Nem sempre é claro a quem se dirige o discurso, embora em teoria o destinatário final seja a própria Luzia, e nem sempre se entende bem qual a dificuldade que se coloca à personagem. Sobra mais narrativa que acção, verbal ou não-verbal, quer isto dizer. Mas a prosa é saborosa, os casos são cómicos e a figura revela-se simpática: é contra a mercantilização da morte e vê a humanidade no trabalho sexual.

O texto é feito na íntegra – o espírito do texto nem sempre. Há muita actividade física, incluindo saltos mortais e vários números de ginástica de alta competição, cuja pontuação sai fora do âmbito desta crítica, e cujo sentido extrapola o do texto original. Podia estar nesta como noutra peça. O cenário é uma divisão coberta de fita adesiva branca, com pequenas frestas para a luz e a vida exteriores, que mumifica a casa desta mulher, desde as inúmeras molduras e crucifixos, passando pelas portas e janelas vedadas, e culminando numa árvore de ramos tortuosos que se infiltrou por uma das paredes.

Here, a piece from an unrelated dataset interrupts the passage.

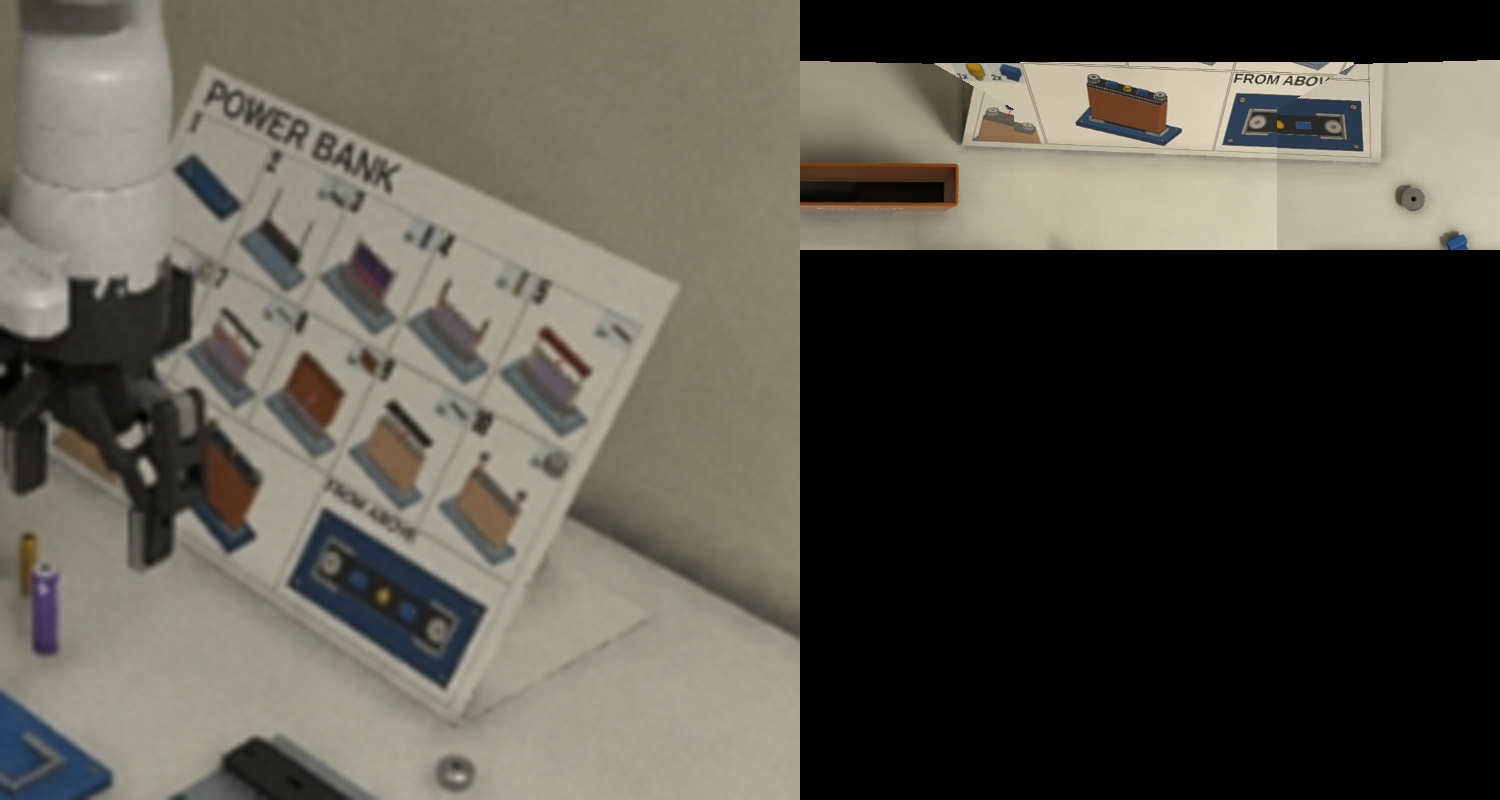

Este mesmo espaço transforma-se num túmulo ensanguentado quando, no final, o enterro do gato e o suicídio da mulher são graficamente decorados com motivos do culto aos mortos egípcio, mexicano, etc. É uma belíssima ilustração do tema, que cabe ao espectador descodificar, mas que soterra visualmente o vazio e desarrumação interior que a personagem tenta superar. O efeito gráfico da cena – como o movimento físico – substitui-se à alma dessa mulher.

Não me entendam mal: vale a pena ver este espectáculo. Música, luz, cenário, actuação, enfim, a direcção, como um todo, traça uma tangente ao texto original, e vive por si só. Mas como seria se o casamento entre texto e encenação tivesse sido consumado?